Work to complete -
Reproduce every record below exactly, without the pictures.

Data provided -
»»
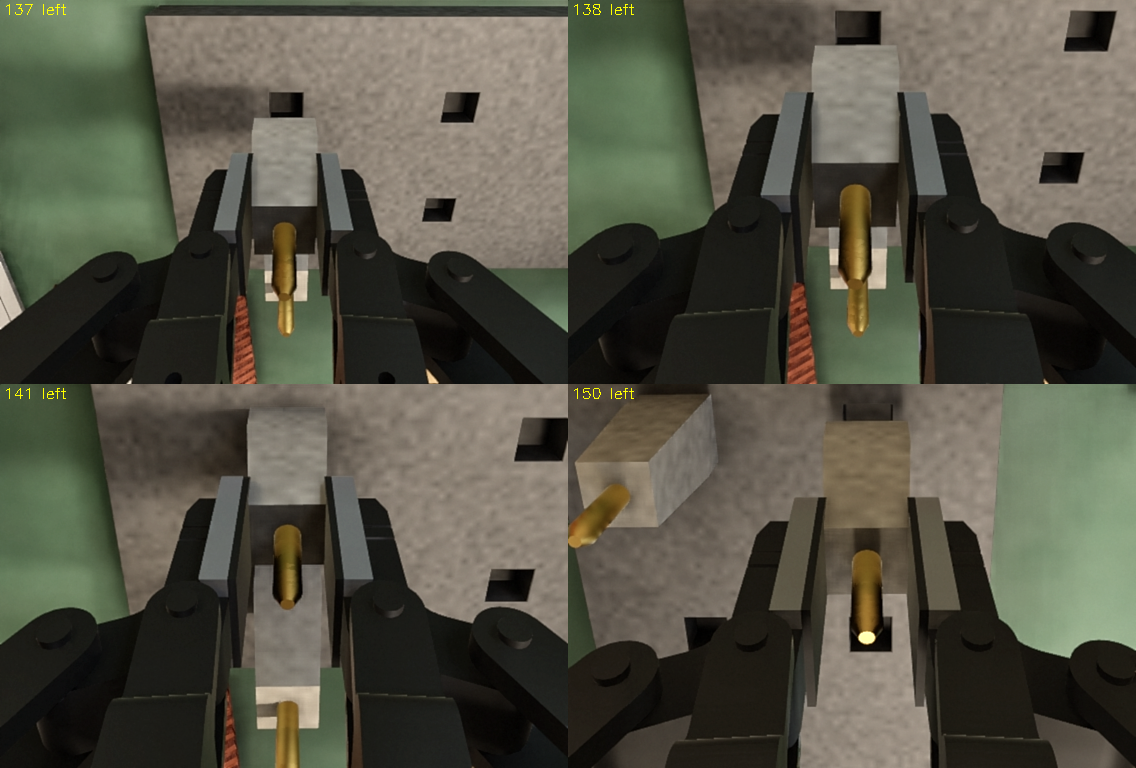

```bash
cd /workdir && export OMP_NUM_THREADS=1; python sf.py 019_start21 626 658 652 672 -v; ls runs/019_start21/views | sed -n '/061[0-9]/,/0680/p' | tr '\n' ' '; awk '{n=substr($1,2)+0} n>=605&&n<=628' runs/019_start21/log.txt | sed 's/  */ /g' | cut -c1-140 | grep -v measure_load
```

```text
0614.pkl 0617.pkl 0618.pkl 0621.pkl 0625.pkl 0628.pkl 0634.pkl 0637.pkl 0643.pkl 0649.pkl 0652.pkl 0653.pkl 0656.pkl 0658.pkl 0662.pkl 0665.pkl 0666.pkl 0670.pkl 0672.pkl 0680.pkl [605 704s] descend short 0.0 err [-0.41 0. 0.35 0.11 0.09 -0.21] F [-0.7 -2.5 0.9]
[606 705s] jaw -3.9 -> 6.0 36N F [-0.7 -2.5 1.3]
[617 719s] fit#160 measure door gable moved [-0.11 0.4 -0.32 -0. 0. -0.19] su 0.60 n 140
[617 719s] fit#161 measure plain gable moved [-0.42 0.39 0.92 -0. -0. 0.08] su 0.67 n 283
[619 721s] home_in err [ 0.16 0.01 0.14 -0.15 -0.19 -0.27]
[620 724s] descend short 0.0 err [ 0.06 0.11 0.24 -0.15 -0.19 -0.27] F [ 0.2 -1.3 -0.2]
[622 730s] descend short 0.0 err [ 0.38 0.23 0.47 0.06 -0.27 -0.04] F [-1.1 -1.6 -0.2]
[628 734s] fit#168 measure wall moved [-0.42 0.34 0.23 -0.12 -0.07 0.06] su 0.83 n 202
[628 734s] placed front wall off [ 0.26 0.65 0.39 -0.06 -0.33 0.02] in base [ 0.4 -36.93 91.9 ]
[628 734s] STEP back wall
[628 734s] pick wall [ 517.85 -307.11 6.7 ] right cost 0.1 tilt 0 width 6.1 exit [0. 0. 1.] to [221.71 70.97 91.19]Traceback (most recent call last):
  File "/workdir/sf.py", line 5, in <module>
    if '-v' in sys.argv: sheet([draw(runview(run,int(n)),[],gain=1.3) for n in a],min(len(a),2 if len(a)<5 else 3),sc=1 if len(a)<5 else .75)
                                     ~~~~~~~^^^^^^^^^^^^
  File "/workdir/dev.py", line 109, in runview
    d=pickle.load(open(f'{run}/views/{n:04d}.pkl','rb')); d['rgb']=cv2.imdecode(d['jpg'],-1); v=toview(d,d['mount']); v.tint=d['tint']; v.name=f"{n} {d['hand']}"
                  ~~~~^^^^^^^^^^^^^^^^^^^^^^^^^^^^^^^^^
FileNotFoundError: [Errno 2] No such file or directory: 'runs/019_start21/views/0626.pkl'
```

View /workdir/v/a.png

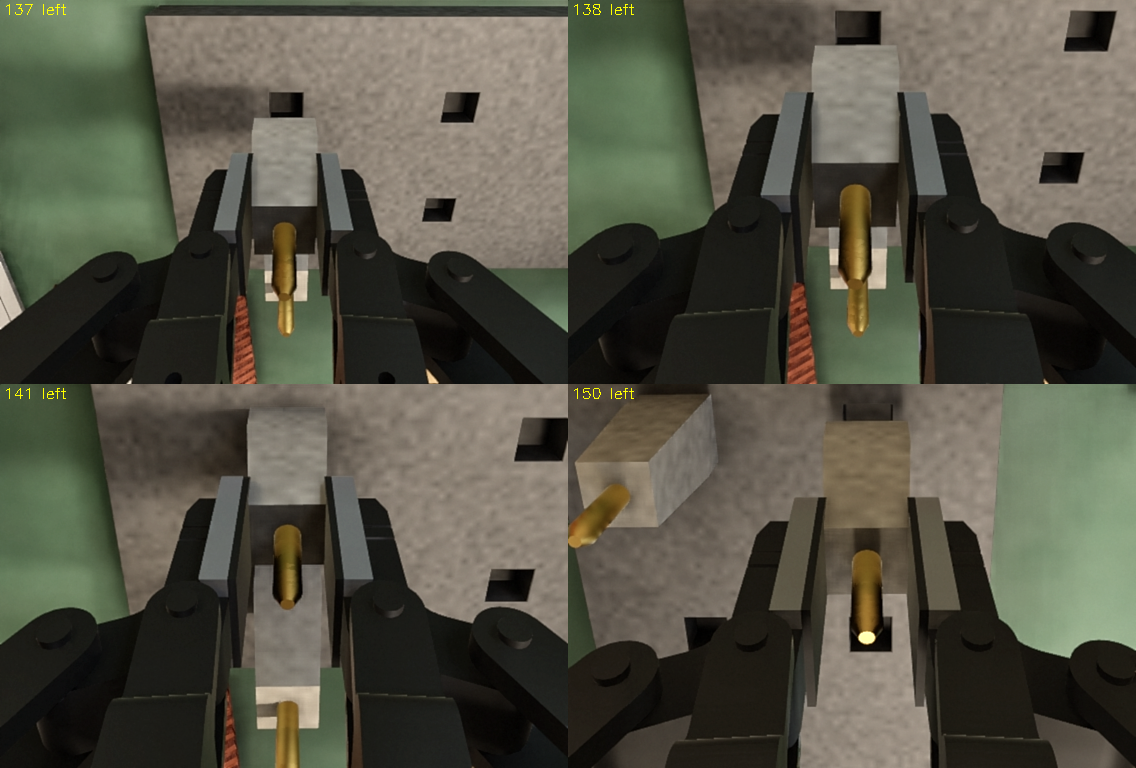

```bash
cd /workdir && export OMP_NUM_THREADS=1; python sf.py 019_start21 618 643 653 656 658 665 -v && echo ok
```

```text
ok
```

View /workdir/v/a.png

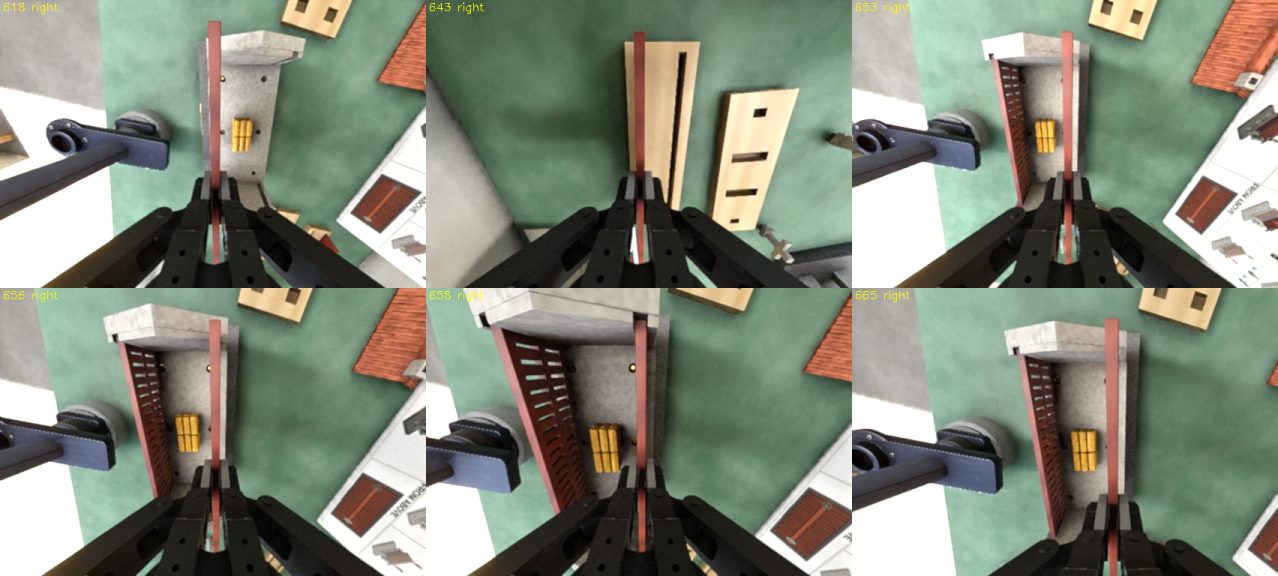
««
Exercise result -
```bash
cd /workdir && export OMP_NUM_THREADS=1; python sf.py 019_start21 626 658 652 672 -v; ls runs/019_start21/views | sed -n '/061[0-9]/,/0680/p' | tr '\n' ' '; awk '{n=substr($1,2)+0} n>=605&&n<=628' runs/019_start21/log.txt | sed 's/  */ /g' | cut -c1-140 | grep -v measure_load
```

```text
0614.pkl 0617.pkl 0618.pkl 0621.pkl 0625.pkl 0628.pkl 0634.pkl 0637.pkl 0643.pkl 0649.pkl 0652.pkl 0653.pkl 0656.pkl 0658.pkl 0662.pkl 0665.pkl 0666.pkl 0670.pkl 0672.pkl 0680.pkl [605 704s] descend short 0.0 err [-0.41 0. 0.35 0.11 0.09 -0.21] F [-0.7 -2.5 0.9]
[606 705s] jaw -3.9 -> 6.0 36N F [-0.7 -2.5 1.3]
[617 719s] fit#160 measure door gable moved [-0.11 0.4 -0.32 -0. 0. -0.19] su 0.60 n 140
[617 719s] fit#161 measure plain gable moved [-0.42 0.39 0.92 -0. -0. 0.08] su 0.67 n 283
[619 721s] home_in err [ 0.16 0.01 0.14 -0.15 -0.19 -0.27]
[620 724s] descend short 0.0 err [ 0.06 0.11 0.24 -0.15 -0.19 -0.27] F [ 0.2 -1.3 -0.2]
[622 730s] descend short 0.0 err [ 0.38 0.23 0.47 0.06 -0.27 -0.04] F [-1.1 -1.6 -0.2]
[628 734s] fit#168 measure wall moved [-0.42 0.34 0.23 -0.12 -0.07 0.06] su 0.83 n 202
[628 734s] placed front wall off [ 0.26 0.65 0.39 -0.06 -0.33 0.02] in base [ 0.4 -36.93 91.9 ]
[628 734s] STEP back wall
[628 734s] pick wall [ 517.85 -307.11 6.7 ] right cost 0.1 tilt 0 width 6.1 exit [0. 0. 1.] to [221.71 70.97 91.19]Traceback (most recent call last):
  File "/workdir/sf.py", line 5, in <module>
    if '-v' in sys.argv: sheet([draw(runview(run,int(n)),[],gain=1.3) for n in a],min(len(a),2 if len(a)<5 else 3),sc=1 if len(a)<5 else .75)
                                     ~~~~~~~^^^^^^^^^^^^
  File "/workdir/dev.py", line 109, in runview
    d=pickle.load(open(f'{run}/views/{n:04d}.pkl','rb')); d['rgb']=cv2.imdecode(d['jpg'],-1); v=toview(d,d['mount']); v.tint=d['tint']; v.name=f"{n} {d['hand']}"
                  ~~~~^^^^^^^^^^^^^^^^^^^^^^^^^^^^^^^^^
FileNotFoundError: [Errno 2] No such file or directory: 'runs/019_start21/views/0626.pkl'
```

View /workdir/v/a.png


```bash
cd /workdir && export OMP_NUM_THREADS=1; python sf.py 019_start21 618 643 653 656 658 665 -v && echo ok
```

```text
ok
```

View /workdir/v/a.png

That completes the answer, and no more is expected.